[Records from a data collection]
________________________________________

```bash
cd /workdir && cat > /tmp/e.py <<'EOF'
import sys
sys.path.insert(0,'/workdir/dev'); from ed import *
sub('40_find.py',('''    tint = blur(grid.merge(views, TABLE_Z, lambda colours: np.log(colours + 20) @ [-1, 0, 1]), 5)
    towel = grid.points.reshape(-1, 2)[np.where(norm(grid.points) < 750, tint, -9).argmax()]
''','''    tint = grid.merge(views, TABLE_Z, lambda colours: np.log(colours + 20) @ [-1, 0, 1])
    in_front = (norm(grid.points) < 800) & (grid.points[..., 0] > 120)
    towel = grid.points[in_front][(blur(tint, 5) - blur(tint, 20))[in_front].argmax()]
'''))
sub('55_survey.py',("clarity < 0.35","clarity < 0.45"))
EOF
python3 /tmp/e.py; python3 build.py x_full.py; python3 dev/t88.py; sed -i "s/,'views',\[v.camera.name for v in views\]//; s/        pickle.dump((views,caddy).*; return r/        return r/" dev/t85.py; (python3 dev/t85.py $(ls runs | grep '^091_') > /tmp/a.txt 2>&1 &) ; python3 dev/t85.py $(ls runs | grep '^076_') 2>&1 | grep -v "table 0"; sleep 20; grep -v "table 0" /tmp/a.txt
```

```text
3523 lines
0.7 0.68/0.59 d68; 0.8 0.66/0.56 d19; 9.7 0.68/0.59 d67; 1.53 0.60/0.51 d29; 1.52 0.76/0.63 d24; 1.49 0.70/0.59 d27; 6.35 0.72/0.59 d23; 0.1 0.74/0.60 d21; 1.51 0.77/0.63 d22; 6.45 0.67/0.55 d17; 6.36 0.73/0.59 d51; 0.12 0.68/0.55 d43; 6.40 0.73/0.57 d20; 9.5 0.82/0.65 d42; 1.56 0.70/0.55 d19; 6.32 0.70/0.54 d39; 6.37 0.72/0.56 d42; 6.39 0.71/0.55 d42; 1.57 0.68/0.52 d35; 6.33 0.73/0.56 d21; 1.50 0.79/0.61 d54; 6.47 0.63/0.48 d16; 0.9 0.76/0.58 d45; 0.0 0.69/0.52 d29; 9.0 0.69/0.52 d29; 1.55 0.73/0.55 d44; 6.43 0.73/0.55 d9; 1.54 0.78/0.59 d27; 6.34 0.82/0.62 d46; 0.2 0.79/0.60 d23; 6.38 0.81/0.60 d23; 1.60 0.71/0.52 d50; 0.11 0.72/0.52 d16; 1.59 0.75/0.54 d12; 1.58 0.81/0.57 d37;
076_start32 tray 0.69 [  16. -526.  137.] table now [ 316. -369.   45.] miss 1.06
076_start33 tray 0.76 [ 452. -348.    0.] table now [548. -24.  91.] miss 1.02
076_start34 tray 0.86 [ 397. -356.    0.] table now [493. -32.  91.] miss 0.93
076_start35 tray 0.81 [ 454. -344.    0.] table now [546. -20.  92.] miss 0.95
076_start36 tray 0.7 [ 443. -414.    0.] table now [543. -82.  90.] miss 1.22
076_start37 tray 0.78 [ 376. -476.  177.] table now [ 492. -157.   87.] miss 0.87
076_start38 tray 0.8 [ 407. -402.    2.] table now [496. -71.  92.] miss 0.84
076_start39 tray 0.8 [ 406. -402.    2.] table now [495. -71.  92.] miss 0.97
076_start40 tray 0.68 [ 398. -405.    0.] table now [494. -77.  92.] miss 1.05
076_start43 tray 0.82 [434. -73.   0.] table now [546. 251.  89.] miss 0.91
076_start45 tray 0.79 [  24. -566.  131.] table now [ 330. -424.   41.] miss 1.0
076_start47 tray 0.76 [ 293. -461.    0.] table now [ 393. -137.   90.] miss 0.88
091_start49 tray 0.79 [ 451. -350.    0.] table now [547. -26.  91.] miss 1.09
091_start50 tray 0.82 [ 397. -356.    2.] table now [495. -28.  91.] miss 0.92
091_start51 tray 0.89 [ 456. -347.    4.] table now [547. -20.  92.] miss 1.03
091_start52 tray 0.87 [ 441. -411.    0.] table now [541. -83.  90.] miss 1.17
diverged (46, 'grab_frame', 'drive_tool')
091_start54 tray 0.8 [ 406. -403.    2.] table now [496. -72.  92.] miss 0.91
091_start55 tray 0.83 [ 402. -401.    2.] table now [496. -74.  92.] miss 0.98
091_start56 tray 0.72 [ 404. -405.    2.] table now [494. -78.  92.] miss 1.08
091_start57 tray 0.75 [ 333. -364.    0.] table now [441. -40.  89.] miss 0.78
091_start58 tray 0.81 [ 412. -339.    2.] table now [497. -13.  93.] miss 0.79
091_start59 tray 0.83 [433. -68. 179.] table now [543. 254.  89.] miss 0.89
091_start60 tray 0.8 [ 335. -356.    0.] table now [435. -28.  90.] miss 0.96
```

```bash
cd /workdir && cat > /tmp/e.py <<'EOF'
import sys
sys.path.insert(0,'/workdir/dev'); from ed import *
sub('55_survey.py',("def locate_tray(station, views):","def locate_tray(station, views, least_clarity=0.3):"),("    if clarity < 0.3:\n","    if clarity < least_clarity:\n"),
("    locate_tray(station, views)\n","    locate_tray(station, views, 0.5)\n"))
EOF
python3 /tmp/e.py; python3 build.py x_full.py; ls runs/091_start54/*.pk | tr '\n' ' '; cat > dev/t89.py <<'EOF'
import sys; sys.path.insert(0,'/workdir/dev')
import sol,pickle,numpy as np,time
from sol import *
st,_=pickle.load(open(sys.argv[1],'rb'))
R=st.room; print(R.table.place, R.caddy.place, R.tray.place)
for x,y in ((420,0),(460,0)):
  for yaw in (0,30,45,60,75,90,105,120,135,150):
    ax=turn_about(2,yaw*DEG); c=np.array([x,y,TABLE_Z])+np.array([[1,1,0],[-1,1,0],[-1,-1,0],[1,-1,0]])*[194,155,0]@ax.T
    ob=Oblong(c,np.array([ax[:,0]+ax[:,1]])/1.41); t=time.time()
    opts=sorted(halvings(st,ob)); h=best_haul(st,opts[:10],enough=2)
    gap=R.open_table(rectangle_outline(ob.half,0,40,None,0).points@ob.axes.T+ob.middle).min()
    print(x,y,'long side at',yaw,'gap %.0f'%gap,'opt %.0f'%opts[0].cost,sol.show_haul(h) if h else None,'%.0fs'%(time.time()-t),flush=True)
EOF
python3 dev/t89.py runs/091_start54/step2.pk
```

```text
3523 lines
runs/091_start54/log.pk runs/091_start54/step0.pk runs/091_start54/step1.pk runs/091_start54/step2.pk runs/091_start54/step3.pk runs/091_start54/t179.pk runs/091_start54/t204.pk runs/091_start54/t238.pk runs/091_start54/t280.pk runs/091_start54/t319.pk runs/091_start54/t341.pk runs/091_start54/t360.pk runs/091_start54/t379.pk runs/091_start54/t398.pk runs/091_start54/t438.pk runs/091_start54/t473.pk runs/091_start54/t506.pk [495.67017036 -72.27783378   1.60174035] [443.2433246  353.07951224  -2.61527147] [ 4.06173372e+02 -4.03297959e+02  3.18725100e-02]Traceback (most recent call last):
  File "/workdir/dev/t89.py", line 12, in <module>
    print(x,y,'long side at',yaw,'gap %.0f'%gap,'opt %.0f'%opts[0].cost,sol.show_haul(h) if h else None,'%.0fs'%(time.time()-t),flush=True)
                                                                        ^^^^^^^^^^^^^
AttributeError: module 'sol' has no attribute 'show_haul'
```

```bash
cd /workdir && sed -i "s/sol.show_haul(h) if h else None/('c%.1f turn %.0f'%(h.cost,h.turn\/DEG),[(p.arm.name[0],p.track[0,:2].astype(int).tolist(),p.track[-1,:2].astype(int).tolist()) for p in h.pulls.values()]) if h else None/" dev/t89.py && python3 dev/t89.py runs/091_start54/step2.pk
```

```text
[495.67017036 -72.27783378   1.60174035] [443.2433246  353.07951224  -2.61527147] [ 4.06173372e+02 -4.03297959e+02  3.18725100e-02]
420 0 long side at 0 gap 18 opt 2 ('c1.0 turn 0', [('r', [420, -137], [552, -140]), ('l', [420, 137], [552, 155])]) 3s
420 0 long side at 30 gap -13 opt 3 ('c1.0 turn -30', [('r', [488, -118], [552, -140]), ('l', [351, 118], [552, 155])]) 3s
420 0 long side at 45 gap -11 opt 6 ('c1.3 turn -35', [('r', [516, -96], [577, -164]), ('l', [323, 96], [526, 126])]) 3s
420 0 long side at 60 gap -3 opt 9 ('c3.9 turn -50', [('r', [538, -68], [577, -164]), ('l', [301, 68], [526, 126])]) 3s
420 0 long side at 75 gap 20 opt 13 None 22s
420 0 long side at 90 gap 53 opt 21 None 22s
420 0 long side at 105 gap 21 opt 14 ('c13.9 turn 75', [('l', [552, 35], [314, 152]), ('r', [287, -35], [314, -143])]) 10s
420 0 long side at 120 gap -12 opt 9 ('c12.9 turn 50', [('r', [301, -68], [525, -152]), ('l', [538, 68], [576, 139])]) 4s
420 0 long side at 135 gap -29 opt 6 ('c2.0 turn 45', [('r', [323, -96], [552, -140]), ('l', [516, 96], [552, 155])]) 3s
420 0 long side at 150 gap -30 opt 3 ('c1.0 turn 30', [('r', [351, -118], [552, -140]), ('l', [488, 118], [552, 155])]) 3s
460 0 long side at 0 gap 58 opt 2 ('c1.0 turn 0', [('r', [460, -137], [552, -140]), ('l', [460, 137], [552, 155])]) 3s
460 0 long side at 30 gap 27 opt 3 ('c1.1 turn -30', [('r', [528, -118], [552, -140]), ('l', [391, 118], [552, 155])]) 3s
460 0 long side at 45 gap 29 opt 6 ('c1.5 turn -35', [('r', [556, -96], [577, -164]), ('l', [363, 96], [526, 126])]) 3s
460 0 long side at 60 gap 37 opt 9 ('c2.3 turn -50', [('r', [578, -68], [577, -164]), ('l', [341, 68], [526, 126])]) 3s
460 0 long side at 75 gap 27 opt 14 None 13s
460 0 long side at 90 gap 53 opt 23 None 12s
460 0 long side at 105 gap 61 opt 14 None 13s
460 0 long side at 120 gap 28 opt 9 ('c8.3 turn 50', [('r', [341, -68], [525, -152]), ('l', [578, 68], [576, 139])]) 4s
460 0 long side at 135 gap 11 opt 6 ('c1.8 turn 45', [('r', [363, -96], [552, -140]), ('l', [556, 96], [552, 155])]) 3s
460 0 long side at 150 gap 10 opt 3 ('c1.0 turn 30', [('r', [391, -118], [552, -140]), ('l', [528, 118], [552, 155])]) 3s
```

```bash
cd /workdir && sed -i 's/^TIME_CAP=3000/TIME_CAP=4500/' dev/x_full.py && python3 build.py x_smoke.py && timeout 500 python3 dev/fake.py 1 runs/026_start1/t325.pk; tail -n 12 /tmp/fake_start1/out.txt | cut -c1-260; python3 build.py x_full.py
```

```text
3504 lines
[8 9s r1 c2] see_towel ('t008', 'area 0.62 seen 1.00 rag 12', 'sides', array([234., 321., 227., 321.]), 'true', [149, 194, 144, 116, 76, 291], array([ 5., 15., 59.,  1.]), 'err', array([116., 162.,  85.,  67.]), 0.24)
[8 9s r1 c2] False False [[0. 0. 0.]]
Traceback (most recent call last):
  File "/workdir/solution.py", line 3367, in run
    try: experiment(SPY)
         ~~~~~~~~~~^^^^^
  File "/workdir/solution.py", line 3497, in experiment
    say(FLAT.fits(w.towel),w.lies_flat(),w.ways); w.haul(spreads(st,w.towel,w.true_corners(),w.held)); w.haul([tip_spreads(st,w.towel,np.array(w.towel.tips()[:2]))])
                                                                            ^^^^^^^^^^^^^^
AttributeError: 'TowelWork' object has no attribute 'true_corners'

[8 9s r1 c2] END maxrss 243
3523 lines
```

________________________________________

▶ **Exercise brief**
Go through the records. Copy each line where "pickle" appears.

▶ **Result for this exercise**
python3 /tmp/e.py; python3 build.py x_full.py; python3 dev/t88.py; sed -i "s/,'views',\[v.camera.name for v in views\]//; s/        pickle.dump((views,caddy).*; return r/        return r/" dev/t85.py; (python3 dev/t85.py $(ls runs | grep '^091_') > /tmp/a.txt 2>&1 &) ; python3 dev/t85.py $(ls runs | grep '^076_') 2>&1 | grep -v "table 0"; sleep 20; grep -v "table 0" /tmp/a.txt
import sol,pickle,numpy as np,time
st,_=pickle.load(open(sys.argv[1],'rb'))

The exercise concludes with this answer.